Tatsu Dallas Is the City’s Hardest Reservation, and It’s Worth the Wait

Not even the tiniest detail at Tatsuya Sekiguchi’s Deep Ellum sushi bar goes overlooked.
By | |Photography by Brittany Conerly
Tatsu toro sushi
Sure Shoot: You may know Sekiguchi from his appearance on Billions. But even his smaller gestures, such as green onion shoots on rice are baller moves. Brittany Conerly

You’ve just spent $170 on an omakase chef’s-counter tasting dinner at Tatsu Dallas. For nearly two hours, a master chef has turned premium seafood—flown in from Japan, Mexico, Spain, and Alaska—into exceptionally made sushi. Now your friends are asking you to describe the experience. They’re curious about the hardest-to-get reservation in town, the tiny 10-seat restaurant that has people planning their visits weeks in advance.

And when you’re asked about the experience, you keep thinking about a bite of rice topped with nothing but wiry green onion shoots.

You know you can’t start the story with that bite, or people will be asking why you paid $170 to eat veggie shoots. They want to hear about the fatty tuna belly or the sliced tataki topped with dainty shiso flowers or the over-the-top richness of Hokkaido uni. But that little bite of shoots says a lot about the Tatsu experience.

Tatsu Chef Sekiguchi
Brittany Conerly

For one thing, it’s not about the green onions; it’s about the rice. As you roll the rice across your tongue, the shoots’ oniony sharpness cuts through. But the rice is still the star, a mixture of two grains and three kinds of vinegar, served perfectly soft and just a little warm. At this point in the menu, you’ve been overwhelmed by wonderful tuna, kampachi, and other ultra-fresh fish. And now you’re being blown away by rice, necessary to the sushi experience but often overlooked. 

Nothing at Tatsuya Sekiguchi’s small sushi bar in the Continental Gin Building fails to receive the chef’s full attention. 

Each night, customers arrive for two seatings at fixed times (5:30 or 7:45), settling into a cocktail lounge for a few minutes’ relaxation before the meal begins. Dinner runs about two hours and can include up to 20 courses; the count varies. (The second seating can be a little late if the first guests haven’t left.) At the end, if you’re somehow not already full, you’re invited to order extra a la carte items.

Much could be said about the Tatsu experience: the theatricality of Sekiguchi’s preparation of dinner, the sheer joy of watching him precisely cut and trim each piece of fish, the high quality of all of his seafood. Customers tend to shiver with excitement when he pulls out an exciting new ingredient, like vivid-​orange Alaskan salmon roe.

But not all of Sekiguchi’s moves are big and flashy. The smaller gestures will be noticed by only the most attentive customers. Big move: putting sawara (Spanish mackerel) in a box and piping smoke inside, so that curlicues of smoke tease out of the edges, before prying open the lid to unleash a full cloud. Small: slicing shima aji into five paper-thin, see-through slivers per guest and then layering all five across one ball of rice. Big: pulling out an iPad to show us a video clip from the time he was on the Showtime series Billions. Small: soy-marinating slices of tuna so that with seemingly no other manipulation the fish becomes melt-in-your-mouth tender.
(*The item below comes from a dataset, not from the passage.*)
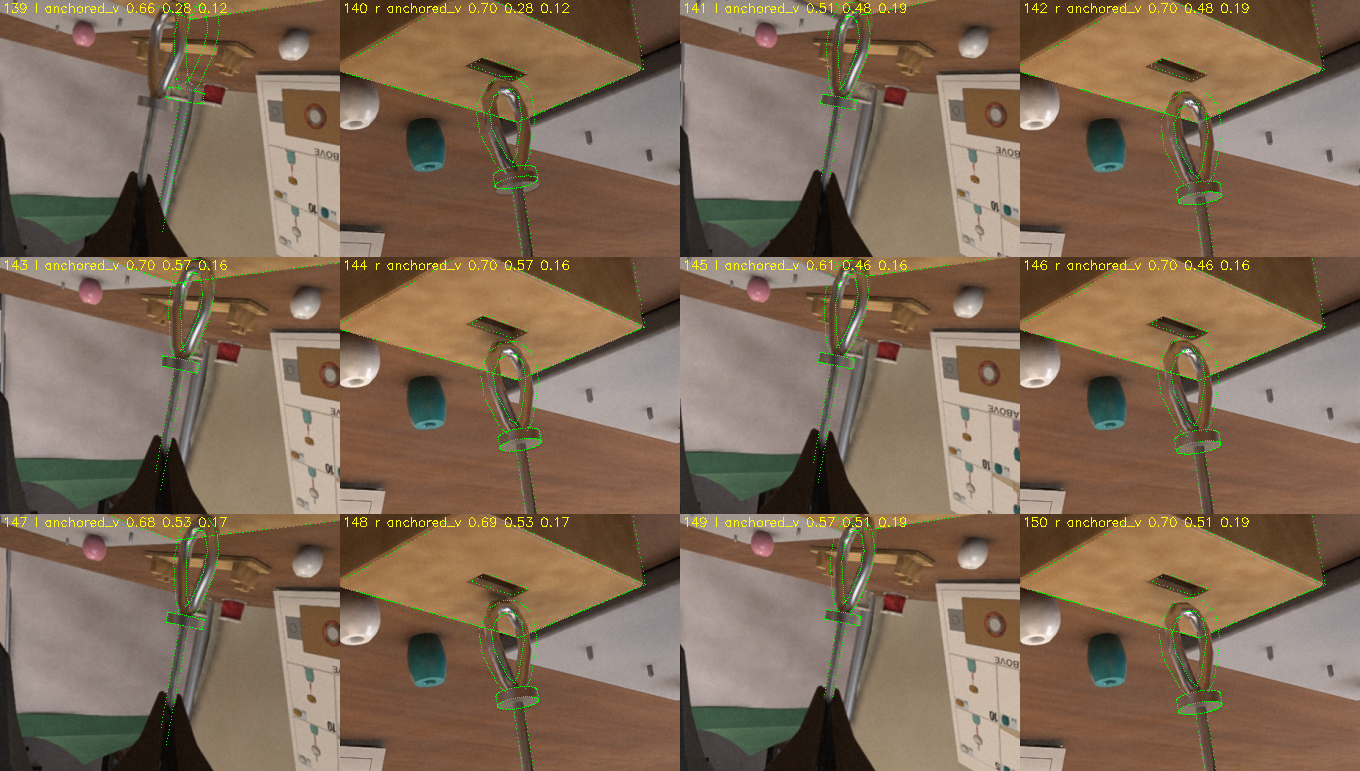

Dallas has been fortunate to enjoy good sushi for some years now, in part because our airport connections make it easy for restaurants to fly in some of the world’s best seafood. Tatsu stands out, often, for the finer details of its experience. The restaurant pickles its own ginger and does so with a gentle hand, so the ingredient retains more crunch and sharpness. I watched one customer eat three full helpings.

I know what you’re thinking. You didn’t come here to read about baby green onion shoots, tea, omelets, or mineral water.

The miso soup, made with red miso, might be the most deeply flavored, comforting cup I’ve ever had. A wedge of omelet made with egg, shrimp, and yam makes a remarkable dessert almost like an egg tart, and the roasted green tea served at the end of the night is as different from regular green tea as a high-end dark chocolate bar is from Hershey’s Kisses.

Sekiguchi is so careful about sourcing that the back of each printed menu lists out the origin of every single ingredient. His rice is cooked with bottled mineral water brand Crazy Water No. 2, and he prepares his own fresh wasabi. The latter is an important ingredient to note because wasabi’s zap of energy is noticeable—and delightful—in almost every piece of sushi. (This particular variety of wasabi, Mazuma, is so prized that I found it in an online shop for $175 per pound.)

I know what you’re thinking. You didn’t come here to read about baby green onion shoots, tea, omelets, or mineral water. Don’t worry. Sekiguchi also serves tuna belly with the fat so well incorporated that it’s hardly marbled anymore—just a lighter shade of pink. You’ll have it twice, if you’re lucky: once on a piece of sushi and again in a handroll. The dinner-ending a la carte menu will alert you to rare finds and seasonal catches, like sanma (saury pike mackerel) and kinmedai (the eccentrically named splendid alfonsino). It’s wise to try one of those rarities, even though you may be tempted to return to the astonishing piece of sushi on which scallop is cut into thick ribbons or the wonderful bite of aji (horse mackerel) cured in white vinegar. 

Toro prep
Blade of Glory: Hagashi toro is exceedingly rare because it is so difficult to break down. That’s not an issue for Sekiguchi. He painstakingly removes the tendon and sinew to produce meltingly soft slices. Brittany Conerly

Because Tatsu is the second high-profile omakase counter to open in Dallas in the past year—Shoyo, on Greenville Avenue, seats 12 instead of 10 and charges a similar amount for dinner—diners are constantly comparing the two. When I told friends and colleagues that I’d been able to dine at Tatsu, their first question was often “Is it like Shoyo? Is it better?”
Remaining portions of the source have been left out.